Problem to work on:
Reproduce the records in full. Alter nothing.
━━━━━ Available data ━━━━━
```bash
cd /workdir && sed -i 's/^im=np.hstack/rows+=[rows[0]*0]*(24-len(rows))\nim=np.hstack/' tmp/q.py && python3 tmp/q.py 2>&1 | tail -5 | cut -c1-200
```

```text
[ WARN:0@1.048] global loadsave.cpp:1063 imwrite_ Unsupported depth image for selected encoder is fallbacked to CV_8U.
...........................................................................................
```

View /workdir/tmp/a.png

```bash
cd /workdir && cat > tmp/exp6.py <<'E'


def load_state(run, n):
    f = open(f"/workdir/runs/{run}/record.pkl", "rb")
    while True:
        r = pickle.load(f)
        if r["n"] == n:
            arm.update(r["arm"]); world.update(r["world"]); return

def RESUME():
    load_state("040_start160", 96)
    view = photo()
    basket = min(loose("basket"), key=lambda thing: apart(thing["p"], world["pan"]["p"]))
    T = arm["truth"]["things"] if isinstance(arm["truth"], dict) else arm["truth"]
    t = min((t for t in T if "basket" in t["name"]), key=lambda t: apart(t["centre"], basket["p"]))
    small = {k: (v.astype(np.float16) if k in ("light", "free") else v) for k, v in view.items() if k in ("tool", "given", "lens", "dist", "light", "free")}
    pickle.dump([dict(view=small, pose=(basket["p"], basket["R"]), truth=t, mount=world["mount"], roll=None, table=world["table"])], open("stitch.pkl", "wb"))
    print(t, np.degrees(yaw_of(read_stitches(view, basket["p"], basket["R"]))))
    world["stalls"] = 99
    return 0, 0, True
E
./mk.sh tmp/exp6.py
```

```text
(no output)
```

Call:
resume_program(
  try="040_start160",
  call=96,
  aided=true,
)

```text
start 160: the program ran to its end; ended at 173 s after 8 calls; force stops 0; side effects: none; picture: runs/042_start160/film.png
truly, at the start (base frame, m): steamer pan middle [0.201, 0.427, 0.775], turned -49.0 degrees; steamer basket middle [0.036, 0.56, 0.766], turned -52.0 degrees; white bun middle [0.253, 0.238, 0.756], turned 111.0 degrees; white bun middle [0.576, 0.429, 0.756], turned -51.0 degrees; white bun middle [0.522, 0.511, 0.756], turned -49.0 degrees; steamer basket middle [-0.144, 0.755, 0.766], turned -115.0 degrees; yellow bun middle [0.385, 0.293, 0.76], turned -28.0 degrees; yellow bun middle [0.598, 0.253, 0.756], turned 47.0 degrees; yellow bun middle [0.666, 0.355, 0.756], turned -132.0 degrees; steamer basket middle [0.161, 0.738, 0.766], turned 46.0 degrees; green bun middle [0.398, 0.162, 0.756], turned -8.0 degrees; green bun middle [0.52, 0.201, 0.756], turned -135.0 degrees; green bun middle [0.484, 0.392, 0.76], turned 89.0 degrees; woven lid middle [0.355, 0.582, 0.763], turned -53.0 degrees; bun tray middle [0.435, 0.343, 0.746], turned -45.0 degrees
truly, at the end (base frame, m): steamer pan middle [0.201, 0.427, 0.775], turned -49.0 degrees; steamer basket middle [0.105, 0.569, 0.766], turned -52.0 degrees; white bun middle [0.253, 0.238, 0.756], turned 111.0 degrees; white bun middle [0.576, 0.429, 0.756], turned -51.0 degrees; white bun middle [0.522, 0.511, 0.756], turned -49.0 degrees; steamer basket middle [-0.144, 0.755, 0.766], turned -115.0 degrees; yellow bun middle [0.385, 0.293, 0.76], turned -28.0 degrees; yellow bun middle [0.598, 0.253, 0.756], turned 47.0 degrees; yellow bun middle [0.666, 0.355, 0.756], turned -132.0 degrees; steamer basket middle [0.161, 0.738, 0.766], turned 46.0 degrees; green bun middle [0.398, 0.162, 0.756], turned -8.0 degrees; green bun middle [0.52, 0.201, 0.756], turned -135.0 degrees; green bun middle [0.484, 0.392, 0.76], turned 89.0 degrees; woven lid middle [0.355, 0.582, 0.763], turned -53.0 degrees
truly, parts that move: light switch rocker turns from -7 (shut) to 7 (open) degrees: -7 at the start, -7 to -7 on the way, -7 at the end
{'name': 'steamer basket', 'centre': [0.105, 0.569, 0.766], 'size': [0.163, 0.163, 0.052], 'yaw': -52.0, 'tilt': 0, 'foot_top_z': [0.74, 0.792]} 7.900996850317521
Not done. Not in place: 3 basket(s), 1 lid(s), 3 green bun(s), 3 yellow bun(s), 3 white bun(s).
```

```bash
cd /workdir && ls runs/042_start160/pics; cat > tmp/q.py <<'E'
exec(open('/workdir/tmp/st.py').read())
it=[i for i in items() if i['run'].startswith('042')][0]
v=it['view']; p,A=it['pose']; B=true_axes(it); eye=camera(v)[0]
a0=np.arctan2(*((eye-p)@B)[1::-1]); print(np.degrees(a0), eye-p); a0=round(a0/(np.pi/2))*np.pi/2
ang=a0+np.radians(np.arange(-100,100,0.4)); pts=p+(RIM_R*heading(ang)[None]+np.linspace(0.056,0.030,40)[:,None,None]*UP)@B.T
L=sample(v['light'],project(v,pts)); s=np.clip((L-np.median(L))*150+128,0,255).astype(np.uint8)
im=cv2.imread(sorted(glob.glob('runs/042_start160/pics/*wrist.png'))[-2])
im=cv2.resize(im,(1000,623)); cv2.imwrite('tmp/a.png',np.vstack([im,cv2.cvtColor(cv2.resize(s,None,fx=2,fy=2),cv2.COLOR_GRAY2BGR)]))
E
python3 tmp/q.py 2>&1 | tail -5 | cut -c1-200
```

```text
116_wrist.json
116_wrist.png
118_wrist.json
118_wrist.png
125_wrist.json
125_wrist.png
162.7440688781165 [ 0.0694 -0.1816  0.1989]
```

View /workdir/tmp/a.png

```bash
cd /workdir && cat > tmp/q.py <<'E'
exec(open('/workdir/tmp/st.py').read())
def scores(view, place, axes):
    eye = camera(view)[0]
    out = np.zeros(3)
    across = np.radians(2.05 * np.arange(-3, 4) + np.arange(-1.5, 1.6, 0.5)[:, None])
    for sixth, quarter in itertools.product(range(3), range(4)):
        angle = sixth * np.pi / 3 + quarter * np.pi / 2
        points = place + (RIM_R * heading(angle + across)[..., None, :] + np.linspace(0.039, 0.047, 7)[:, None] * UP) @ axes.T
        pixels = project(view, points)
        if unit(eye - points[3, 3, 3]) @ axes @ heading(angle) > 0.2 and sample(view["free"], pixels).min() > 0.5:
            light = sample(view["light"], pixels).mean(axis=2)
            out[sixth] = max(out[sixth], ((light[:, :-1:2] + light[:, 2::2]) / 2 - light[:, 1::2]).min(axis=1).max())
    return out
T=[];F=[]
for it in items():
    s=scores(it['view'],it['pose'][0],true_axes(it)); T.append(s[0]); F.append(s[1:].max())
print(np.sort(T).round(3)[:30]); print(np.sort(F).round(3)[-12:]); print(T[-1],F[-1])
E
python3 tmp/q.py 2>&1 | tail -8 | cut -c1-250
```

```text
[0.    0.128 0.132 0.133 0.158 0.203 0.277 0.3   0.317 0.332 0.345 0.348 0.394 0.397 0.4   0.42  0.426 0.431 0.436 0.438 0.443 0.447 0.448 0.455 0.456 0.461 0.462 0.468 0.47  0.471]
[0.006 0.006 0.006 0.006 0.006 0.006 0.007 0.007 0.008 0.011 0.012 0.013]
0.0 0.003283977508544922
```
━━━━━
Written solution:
```bash
cd /workdir && sed -i 's/^im=np.hstack/rows+=[rows[0]*0]*(24-len(rows))\nim=np.hstack/' tmp/q.py && python3 tmp/q.py 2>&1 | tail -5 | cut -c1-200
```

```text
[ WARN:0@1.048] global loadsave.cpp:1063 imwrite_ Unsupported depth image for selected encoder is fallbacked to CV_8U.
...........................................................................................
```

View /workdir/tmp/a.png

```bash
cd /workdir && cat > tmp/exp6.py <<'E'


def load_state(run, n):
    f = open(f"/workdir/runs/{run}/record.pkl", "rb")
    while True:
        r = pickle.load(f)
        if r["n"] == n:
            arm.update(r["arm"]); world.update(r["world"]); return

def RESUME():
    load_state("040_start160", 96)
    view = photo()
    basket = min(loose("basket"), key=lambda thing: apart(thing["p"], world["pan"]["p"]))
    T = arm["truth"]["things"] if isinstance(arm["truth"], dict) else arm["truth"]
    t = min((t for t in T if "basket" in t["name"]), key=lambda t: apart(t["centre"], basket["p"]))
    small = {k: (v.astype(np.float16) if k in ("light", "free") else v) for k, v in view.items() if k in ("tool", "given", "lens", "dist", "light", "free")}
    pickle.dump([dict(view=small, pose=(basket["p"], basket["R"]), truth=t, mount=world["mount"], roll=None, table=world["table"])], open("stitch.pkl", "wb"))
    print(t, np.degrees(yaw_of(read_stitches(view, basket["p"], basket["R"]))))
    world["stalls"] = 99
    return 0, 0, True
E
./mk.sh tmp/exp6.py
```

```text
(no output)
```

Call:
resume_program(
  try="040_start160",
  call=96,
  aided=true,
)

```text
start 160: the program ran to its end; ended at 173 s after 8 calls; force stops 0; side effects: none; picture: runs/042_start160/film.png
truly, at the start (base frame, m): steamer pan middle [0.201, 0.427, 0.775], turned -49.0 degrees; steamer basket middle [0.036, 0.56, 0.766], turned -52.0 degrees; white bun middle [0.253, 0.238, 0.756], turned 111.0 degrees; white bun middle [0.576, 0.429, 0.756], turned -51.0 degrees; white bun middle [0.522, 0.511, 0.756], turned -49.0 degrees; steamer basket middle [-0.144, 0.755, 0.766], turned -115.0 degrees; yellow bun middle [0.385, 0.293, 0.76], turned -28.0 degrees; yellow bun middle [0.598, 0.253, 0.756], turned 47.0 degrees; yellow bun middle [0.666, 0.355, 0.756], turned -132.0 degrees; steamer basket middle [0.161, 0.738, 0.766], turned 46.0 degrees; green bun middle [0.398, 0.162, 0.756], turned -8.0 degrees; green bun middle [0.52, 0.201, 0.756], turned -135.0 degrees; green bun middle [0.484, 0.392, 0.76], turned 89.0 degrees; woven lid middle [0.355, 0.582, 0.763], turned -53.0 degrees; bun tray middle [0.435, 0.343, 0.746], turned -45.0 degrees
truly, at the end (base frame, m): steamer pan middle [0.201, 0.427, 0.775], turned -49.0 degrees; steamer basket middle [0.105, 0.569, 0.766], turned -52.0 degrees; white bun middle [0.253, 0.238, 0.756], turned 111.0 degrees; white bun middle [0.576, 0.429, 0.756], turned -51.0 degrees; white bun middle [0.522, 0.511, 0.756], turned -49.0 degrees; steamer basket middle [-0.144, 0.755, 0.766], turned -115.0 degrees; yellow bun middle [0.385, 0.293, 0.76], turned -28.0 degrees; yellow bun middle [0.598, 0.253, 0.756], turned 47.0 degrees; yellow bun middle [0.666, 0.355, 0.756], turned -132.0 degrees; steamer basket middle [0.161, 0.738, 0.766], turned 46.0 degrees; green bun middle [0.398, 0.162, 0.756], turned -8.0 degrees; green bun middle [0.52, 0.201, 0.756], turned -135.0 degrees; green bun middle [0.484, 0.392, 0.76], turned 89.0 degrees; woven lid middle [0.355, 0.582, 0.763], turned -53.0 degrees
truly, parts that move: light switch rocker turns from -7 (shut) to 7 (open) degrees: -7 at the start, -7 to -7 on the way, -7 at the end
{'name': 'steamer basket', 'centre': [0.105, 0.569, 0.766], 'size': [0.163, 0.163, 0.052], 'yaw': -52.0, 'tilt': 0, 'foot_top_z': [0.74, 0.792]} 7.900996850317521
Not done. Not in place: 3 basket(s), 1 lid(s), 3 green bun(s), 3 yellow bun(s), 3 white bun(s).
```

```bash
cd /workdir && ls runs/042_start160/pics; cat > tmp/q.py <<'E'
exec(open('/workdir/tmp/st.py').read())
it=[i for i in items() if i['run'].startswith('042')][0]
v=it['view']; p,A=it['pose']; B=true_axes(it); eye=camera(v)[0]
a0=np.arctan2(*((eye-p)@B)[1::-1]); print(np.degrees(a0), eye-p); a0=round(a0/(np.pi/2))*np.pi/2
ang=a0+np.radians(np.arange(-100,100,0.4)); pts=p+(RIM_R*heading(ang)[None]+np.linspace(0.056,0.030,40)[:,None,None]*UP)@B.T
L=sample(v['light'],project(v,pts)); s=np.clip((L-np.median(L))*150+128,0,255).astype(np.uint8)
im=cv2.imread(sorted(glob.glob('runs/042_start160/pics/*wrist.png'))[-2])
im=cv2.resize(im,(1000,623)); cv2.imwrite('tmp/a.png',np.vstack([im,cv2.cvtColor(cv2.resize(s,None,fx=2,fy=2),cv2.COLOR_GRAY2BGR)]))
E
python3 tmp/q.py 2>&1 | tail -5 | cut -c1-200
```

```text
116_wrist.json
116_wrist.png
118_wrist.json
118_wrist.png
125_wrist.json
125_wrist.png
162.7440688781165 [ 0.0694 -0.1816  0.1989]
```

View /workdir/tmp/a.png

```bash
cd /workdir && cat > tmp/q.py <<'E'
exec(open('/workdir/tmp/st.py').read())
def scores(view, place, axes):
    eye = camera(view)[0]
    out = np.zeros(3)
    across = np.radians(2.05 * np.arange(-3, 4) + np.arange(-1.5, 1.6, 0.5)[:, None])
    for sixth, quarter in itertools.product(range(3), range(4)):
        angle = sixth * np.pi / 3 + quarter * np.pi / 2
        points = place + (RIM_R * heading(angle + across)[..., None, :] + np.linspace(0.039, 0.047, 7)[:, None] * UP) @ axes.T
        pixels = project(view, points)
        if unit(eye - points[3, 3, 3]) @ axes @ heading(angle) > 0.2 and sample(view["free"], pixels).min() > 0.5:
            light = sample(view["light"], pixels).mean(axis=2)
            out[sixth] = max(out[sixth], ((light[:, :-1:2] + light[:, 2::2]) / 2 - light[:, 1::2]).min(axis=1).max())
    return out
T=[];F=[]
for it in items():
    s=scores(it['view'],it['pose'][0],true_axes(it)); T.append(s[0]); F.append(s[1:].max())
print(np.sort(T).round(3)[:30]); print(np.sort(F).round(3)[-12:]); print(T[-1],F[-1])
E
python3 tmp/q.py 2>&1 | tail -8 | cut -c1-250
```

```text
[0.    0.128 0.132 0.133 0.158 0.203 0.277 0.3   0.317 0.332 0.345 0.348 0.394 0.397 0.4   0.42  0.426 0.431 0.436 0.438 0.443 0.447 0.448 0.455 0.456 0.461 0.462 0.468 0.47  0.471]
[0.006 0.006 0.006 0.006 0.006 0.006 0.007 0.007 0.008 0.011 0.012 0.013]
0.0 0.003283977508544922
```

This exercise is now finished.